REVIEWING PROFESSIONAL AND SCIENTIFIC CONTRIBUTIONS TO THE JOURNAL OF Soudní inženýrství

The aim of the reviewed scientific and technical articles published in the journal of Forensic Engineering should be to describe specific issues in the different branches of forensic engineering (both technical and economic – road accident analysis, assessment of defects and failures in machine equipment, vehicles and properties, property valuation). The articles should be focused on the general issues of the sub-discipline given or on a specific case from practice. The conclusions of the article should then be generalized and formulated for other experts to be able to use them when dealing with other similar cases.

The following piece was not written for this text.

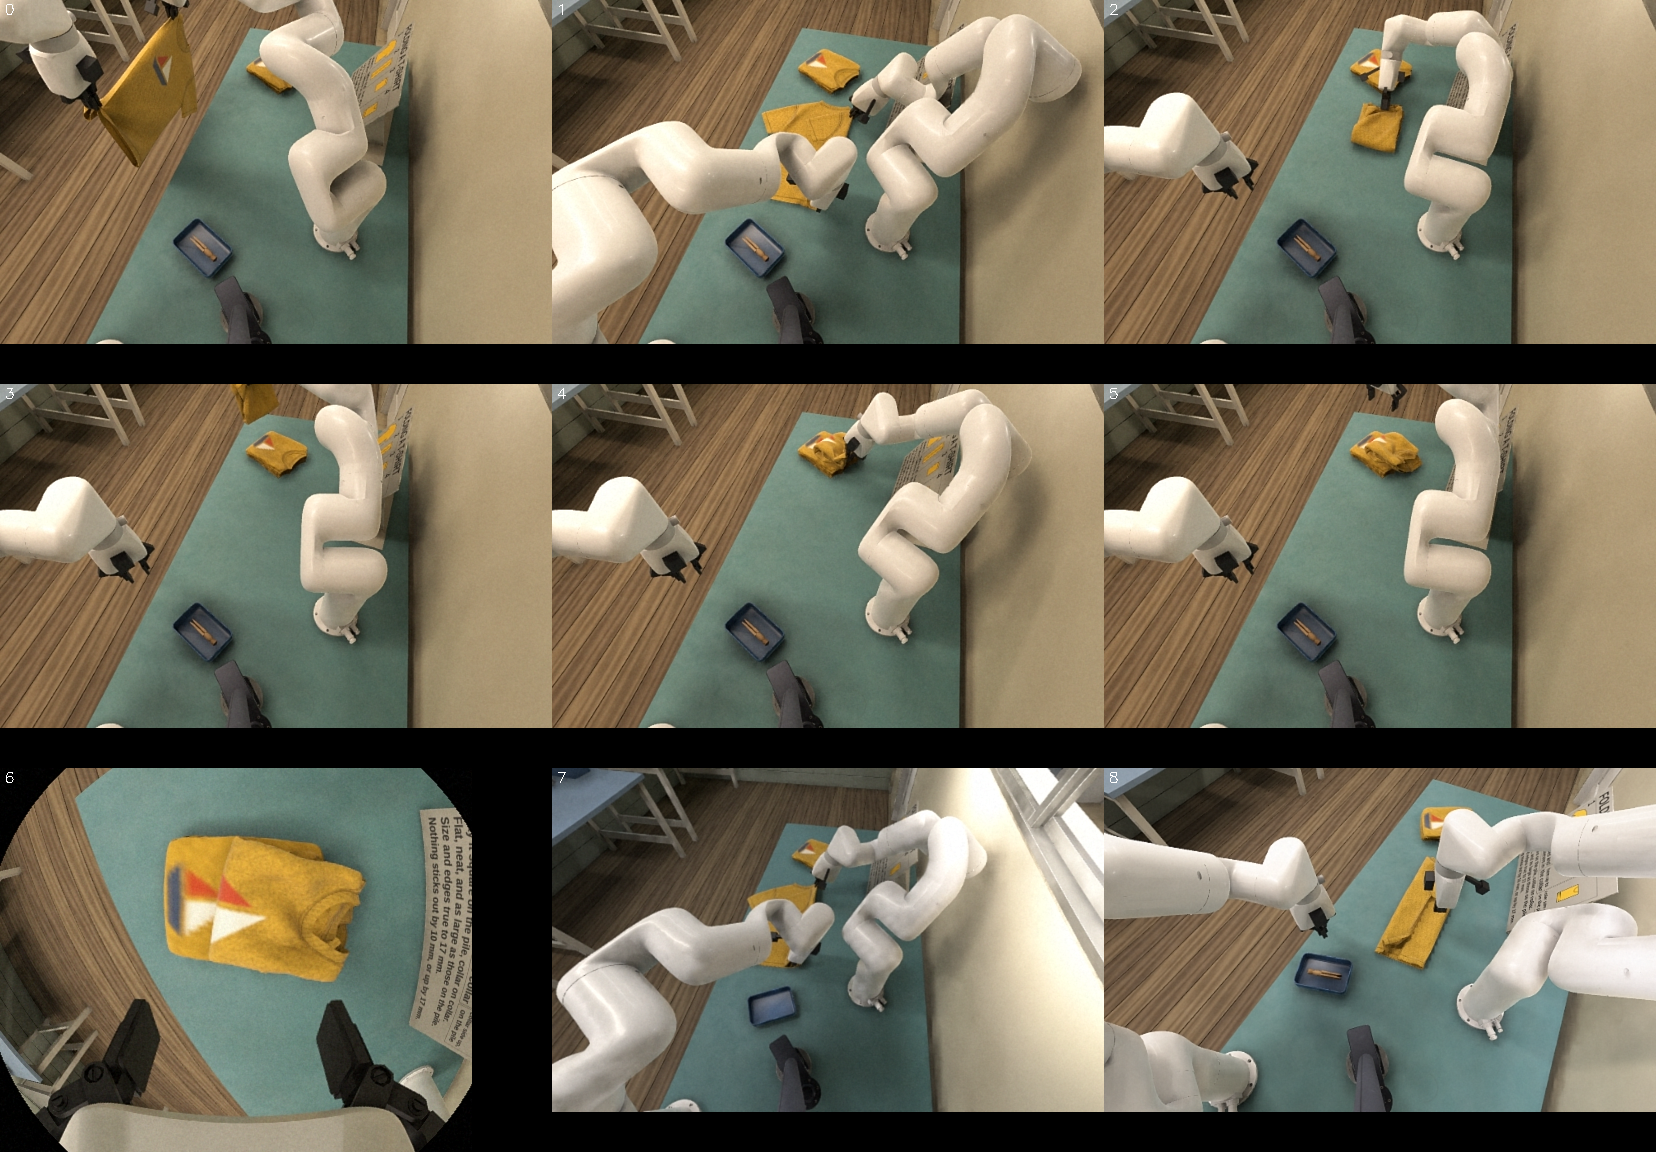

All the professional and scientific contributions are reviewed. A member of the editorial board was usually one of the reviewers – an expert in the given branch, who also recommended whether the contribution should be accepted or refused. An expert external to the Institute of Forensic Engineering was another one. Since the 19th volume, the professional and scientific contributions have been reviewed by two experts, who, based on the requirements of the Council for Science, Research and Innovation, are not:

  1. from one workplace,
  2. from the same workplace as the author or co-author of the article,
  3. exclusively the employees of the publisher,
  4. members of the board.

The translation of a citation of the definition of review procedures by the Council for Science, Research and Innovation:
A review procedure is an assessment procedure applied to every scientific piece of work (or artistic piece of work) prior to its publishing and the reviewers’ (assessors’) comments are incorporated into the final published version. A reviewed work means that after receiving a proposed article, expert and independent assessment is carried out (the assessor must not be exclusively an employee of the editorial office or the publisher; if there are more reviewers, they must not be from the same workplace; none of the reviewers must work at the same workplace as the author), based on which the author modifies the work and it is then published.

A separate category comprises articles providing information significant for experts (internet pages, books, new equipment, software, conferences, etc.). These contributions are not subject to review obligations.